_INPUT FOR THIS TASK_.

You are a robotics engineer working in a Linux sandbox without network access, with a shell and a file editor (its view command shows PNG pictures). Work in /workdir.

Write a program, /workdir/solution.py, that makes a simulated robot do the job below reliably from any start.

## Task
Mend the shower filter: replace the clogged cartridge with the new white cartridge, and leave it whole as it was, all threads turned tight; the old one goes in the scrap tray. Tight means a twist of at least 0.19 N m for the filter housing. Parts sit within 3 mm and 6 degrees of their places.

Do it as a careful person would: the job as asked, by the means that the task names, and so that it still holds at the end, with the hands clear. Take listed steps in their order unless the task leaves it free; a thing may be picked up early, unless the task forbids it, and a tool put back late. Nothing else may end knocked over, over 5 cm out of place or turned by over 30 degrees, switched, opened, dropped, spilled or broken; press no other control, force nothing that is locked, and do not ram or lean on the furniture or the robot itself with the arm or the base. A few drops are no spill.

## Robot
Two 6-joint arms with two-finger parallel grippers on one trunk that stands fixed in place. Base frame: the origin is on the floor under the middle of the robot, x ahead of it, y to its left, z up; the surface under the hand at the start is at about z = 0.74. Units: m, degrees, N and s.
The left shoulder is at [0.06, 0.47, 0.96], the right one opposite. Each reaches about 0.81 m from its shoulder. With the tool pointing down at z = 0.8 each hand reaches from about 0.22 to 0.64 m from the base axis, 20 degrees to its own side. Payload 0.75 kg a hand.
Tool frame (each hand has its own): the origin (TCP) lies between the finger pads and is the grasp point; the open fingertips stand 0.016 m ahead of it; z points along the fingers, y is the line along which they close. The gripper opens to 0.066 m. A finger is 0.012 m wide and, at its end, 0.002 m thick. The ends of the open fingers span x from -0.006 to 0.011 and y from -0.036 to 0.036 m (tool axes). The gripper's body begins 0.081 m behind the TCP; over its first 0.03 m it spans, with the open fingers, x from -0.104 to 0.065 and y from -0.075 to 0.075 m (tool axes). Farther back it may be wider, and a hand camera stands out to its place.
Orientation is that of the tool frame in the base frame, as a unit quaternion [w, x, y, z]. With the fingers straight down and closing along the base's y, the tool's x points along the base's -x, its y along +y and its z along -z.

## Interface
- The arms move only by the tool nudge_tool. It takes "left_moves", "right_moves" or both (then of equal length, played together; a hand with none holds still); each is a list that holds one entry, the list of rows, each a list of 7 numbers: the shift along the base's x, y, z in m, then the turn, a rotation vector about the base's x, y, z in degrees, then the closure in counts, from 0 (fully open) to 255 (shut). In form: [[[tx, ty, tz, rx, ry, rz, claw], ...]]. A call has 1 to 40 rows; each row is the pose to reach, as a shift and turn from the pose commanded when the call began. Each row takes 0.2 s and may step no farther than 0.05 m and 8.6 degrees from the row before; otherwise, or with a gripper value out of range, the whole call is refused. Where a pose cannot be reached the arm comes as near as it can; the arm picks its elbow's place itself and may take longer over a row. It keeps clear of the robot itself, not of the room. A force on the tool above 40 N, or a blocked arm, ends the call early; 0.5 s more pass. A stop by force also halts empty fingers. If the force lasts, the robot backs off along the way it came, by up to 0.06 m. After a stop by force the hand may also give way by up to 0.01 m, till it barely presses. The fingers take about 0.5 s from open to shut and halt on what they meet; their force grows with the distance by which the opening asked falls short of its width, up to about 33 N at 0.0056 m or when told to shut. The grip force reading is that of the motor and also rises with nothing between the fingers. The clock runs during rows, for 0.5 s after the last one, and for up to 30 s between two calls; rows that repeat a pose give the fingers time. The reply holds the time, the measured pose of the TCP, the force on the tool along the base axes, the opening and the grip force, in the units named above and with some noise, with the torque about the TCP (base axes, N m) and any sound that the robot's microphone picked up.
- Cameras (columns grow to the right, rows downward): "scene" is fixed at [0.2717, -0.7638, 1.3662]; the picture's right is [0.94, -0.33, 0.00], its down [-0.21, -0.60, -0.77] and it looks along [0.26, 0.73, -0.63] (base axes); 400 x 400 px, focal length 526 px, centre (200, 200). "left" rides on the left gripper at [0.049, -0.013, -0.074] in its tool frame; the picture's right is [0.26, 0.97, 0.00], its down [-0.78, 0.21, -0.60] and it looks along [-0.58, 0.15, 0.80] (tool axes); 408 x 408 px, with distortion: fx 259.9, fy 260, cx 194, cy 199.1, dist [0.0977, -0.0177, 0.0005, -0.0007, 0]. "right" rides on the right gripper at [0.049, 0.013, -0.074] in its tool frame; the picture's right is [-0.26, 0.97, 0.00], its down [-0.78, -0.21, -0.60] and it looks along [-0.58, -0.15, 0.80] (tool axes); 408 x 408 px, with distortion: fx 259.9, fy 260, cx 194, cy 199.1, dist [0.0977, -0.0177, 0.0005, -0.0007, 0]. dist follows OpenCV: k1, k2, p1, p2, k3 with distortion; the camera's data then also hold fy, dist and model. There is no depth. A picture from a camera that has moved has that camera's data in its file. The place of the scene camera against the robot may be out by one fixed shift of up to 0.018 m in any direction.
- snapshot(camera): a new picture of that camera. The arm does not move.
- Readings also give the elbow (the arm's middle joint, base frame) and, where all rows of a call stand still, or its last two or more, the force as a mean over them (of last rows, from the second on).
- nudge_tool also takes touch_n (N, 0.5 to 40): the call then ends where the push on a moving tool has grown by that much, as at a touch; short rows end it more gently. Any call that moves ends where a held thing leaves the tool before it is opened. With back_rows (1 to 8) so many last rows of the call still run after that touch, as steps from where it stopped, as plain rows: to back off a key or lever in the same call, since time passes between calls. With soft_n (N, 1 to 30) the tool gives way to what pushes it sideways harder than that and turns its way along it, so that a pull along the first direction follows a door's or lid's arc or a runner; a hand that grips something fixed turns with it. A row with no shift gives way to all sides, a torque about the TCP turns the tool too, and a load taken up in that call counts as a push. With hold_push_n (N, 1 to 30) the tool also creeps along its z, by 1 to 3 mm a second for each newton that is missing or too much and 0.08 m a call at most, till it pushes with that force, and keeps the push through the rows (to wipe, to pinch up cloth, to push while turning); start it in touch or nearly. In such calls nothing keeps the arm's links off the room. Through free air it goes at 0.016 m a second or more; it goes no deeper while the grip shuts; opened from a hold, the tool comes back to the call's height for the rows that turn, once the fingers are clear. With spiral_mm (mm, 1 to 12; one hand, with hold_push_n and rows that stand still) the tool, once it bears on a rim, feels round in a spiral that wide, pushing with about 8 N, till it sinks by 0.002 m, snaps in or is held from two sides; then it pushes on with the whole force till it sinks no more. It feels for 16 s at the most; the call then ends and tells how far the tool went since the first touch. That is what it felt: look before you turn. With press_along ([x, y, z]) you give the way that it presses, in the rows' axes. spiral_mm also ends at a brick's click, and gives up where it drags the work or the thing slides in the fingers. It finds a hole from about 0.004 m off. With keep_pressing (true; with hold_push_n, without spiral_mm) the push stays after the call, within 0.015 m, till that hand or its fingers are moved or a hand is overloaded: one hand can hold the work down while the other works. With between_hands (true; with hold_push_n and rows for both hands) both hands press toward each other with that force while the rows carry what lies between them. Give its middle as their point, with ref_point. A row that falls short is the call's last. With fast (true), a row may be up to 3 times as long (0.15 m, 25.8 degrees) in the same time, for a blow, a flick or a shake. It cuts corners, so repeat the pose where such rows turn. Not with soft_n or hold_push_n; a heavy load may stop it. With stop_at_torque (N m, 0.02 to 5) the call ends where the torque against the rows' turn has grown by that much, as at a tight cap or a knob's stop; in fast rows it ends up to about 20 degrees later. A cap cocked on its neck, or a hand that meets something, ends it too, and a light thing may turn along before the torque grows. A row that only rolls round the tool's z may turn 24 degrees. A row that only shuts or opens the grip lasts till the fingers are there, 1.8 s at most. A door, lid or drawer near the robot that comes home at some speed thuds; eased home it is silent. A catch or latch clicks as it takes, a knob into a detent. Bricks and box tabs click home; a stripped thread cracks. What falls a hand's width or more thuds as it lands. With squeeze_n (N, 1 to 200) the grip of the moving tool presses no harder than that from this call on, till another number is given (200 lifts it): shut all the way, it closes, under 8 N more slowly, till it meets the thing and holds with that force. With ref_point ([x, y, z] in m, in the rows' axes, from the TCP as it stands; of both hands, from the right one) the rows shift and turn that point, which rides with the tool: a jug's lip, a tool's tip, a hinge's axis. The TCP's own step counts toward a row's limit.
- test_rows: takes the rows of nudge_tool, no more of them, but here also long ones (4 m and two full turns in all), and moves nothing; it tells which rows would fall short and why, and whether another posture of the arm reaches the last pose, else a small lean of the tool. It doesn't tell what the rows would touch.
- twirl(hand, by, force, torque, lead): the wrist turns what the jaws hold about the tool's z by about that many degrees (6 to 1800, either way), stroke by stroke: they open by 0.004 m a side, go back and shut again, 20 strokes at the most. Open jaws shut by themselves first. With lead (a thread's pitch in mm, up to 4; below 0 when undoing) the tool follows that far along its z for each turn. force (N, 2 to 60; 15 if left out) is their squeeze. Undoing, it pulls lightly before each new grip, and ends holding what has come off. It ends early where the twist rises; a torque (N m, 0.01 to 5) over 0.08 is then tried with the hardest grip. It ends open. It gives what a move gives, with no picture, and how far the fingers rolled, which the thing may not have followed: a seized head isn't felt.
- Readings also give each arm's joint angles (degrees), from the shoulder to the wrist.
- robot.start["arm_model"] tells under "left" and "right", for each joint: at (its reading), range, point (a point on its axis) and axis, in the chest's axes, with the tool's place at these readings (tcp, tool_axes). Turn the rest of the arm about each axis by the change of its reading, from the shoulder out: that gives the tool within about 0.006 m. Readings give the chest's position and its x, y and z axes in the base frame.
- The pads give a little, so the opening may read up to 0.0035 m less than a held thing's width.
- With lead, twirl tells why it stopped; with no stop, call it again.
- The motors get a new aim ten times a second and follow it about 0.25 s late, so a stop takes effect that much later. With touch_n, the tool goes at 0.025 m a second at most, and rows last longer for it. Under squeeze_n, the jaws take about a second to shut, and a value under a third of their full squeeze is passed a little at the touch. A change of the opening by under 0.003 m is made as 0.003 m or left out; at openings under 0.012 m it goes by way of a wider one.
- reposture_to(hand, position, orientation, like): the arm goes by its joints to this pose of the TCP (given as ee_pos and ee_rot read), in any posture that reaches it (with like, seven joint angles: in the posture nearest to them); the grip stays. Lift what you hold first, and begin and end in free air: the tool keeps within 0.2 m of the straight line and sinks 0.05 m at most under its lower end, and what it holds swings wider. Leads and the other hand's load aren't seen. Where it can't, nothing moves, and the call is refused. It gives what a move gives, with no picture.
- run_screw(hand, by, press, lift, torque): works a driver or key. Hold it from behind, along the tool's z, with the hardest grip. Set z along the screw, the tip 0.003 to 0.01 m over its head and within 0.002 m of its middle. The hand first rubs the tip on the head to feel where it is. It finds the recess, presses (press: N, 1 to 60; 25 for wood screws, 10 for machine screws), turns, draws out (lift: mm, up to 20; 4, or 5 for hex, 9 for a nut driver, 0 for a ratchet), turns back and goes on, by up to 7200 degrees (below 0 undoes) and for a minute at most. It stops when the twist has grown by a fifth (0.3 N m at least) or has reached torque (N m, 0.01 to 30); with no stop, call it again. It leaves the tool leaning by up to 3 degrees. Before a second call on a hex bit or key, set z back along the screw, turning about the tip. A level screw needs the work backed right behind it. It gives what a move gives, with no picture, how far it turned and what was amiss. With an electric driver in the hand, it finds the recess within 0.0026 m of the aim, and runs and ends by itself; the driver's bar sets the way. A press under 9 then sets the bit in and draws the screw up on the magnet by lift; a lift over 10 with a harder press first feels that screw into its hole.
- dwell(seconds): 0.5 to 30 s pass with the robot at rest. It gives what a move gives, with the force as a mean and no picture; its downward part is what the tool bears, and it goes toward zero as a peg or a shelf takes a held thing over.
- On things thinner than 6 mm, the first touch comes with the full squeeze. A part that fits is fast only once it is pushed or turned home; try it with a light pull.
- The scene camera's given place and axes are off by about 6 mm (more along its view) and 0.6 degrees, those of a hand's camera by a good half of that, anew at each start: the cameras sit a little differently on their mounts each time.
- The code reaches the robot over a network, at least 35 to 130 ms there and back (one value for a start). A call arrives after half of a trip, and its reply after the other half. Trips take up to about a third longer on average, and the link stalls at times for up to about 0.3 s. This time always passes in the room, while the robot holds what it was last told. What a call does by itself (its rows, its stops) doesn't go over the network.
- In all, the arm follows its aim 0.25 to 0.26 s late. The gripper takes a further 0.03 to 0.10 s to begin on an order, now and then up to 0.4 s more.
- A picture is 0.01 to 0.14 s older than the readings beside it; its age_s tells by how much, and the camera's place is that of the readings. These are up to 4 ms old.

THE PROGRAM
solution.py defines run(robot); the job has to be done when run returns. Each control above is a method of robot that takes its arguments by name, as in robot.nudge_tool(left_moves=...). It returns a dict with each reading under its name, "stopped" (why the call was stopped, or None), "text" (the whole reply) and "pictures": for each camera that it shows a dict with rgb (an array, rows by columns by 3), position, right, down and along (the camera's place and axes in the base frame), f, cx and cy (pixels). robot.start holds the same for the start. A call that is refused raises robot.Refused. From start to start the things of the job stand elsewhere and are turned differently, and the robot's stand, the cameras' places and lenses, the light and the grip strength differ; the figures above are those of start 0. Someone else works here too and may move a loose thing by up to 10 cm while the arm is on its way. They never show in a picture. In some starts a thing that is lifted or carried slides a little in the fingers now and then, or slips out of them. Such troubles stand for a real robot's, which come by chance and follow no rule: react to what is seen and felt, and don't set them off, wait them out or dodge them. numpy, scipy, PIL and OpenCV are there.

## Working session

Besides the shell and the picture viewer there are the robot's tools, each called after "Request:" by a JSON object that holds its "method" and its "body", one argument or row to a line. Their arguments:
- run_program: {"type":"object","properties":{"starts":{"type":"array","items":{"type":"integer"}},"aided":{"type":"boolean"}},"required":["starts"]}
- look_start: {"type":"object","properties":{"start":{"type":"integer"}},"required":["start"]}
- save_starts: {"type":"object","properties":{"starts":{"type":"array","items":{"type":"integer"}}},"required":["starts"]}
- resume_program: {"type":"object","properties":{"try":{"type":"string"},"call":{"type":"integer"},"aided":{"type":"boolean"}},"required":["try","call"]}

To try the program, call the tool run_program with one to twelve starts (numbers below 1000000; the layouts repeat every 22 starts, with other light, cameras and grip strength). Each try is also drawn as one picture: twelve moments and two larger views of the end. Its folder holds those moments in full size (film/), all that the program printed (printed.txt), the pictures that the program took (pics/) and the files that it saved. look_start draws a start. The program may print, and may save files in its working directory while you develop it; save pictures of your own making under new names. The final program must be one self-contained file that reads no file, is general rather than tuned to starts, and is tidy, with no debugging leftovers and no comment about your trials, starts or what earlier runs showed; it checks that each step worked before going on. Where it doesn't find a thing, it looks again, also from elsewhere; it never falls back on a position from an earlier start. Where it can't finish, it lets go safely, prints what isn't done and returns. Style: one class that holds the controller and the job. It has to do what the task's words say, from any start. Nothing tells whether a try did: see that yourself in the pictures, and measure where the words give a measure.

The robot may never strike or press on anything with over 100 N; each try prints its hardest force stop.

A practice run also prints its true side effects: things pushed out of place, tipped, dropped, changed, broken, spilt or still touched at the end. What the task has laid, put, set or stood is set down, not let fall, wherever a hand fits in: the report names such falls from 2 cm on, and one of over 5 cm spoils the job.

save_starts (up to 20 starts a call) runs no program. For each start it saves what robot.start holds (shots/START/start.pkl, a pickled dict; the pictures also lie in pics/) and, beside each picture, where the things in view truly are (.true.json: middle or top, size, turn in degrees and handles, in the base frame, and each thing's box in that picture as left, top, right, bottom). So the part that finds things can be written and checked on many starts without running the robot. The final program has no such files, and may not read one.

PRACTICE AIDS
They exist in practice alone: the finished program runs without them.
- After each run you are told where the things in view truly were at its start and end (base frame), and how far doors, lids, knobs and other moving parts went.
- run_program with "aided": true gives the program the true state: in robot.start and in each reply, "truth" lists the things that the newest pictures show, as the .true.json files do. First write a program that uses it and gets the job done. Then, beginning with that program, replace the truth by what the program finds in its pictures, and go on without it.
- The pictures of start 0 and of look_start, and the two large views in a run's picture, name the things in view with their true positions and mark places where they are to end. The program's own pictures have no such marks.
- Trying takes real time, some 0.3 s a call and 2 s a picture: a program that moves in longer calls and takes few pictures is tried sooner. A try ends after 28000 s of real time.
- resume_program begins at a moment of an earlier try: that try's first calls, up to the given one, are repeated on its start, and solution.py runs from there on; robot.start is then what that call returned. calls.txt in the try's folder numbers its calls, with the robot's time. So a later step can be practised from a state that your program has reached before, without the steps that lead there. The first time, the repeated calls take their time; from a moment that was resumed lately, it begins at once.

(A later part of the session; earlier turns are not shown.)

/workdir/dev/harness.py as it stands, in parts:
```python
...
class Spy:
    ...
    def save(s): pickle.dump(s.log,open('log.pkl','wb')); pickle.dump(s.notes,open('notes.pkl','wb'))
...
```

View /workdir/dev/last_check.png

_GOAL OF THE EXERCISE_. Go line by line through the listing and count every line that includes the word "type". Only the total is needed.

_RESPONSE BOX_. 4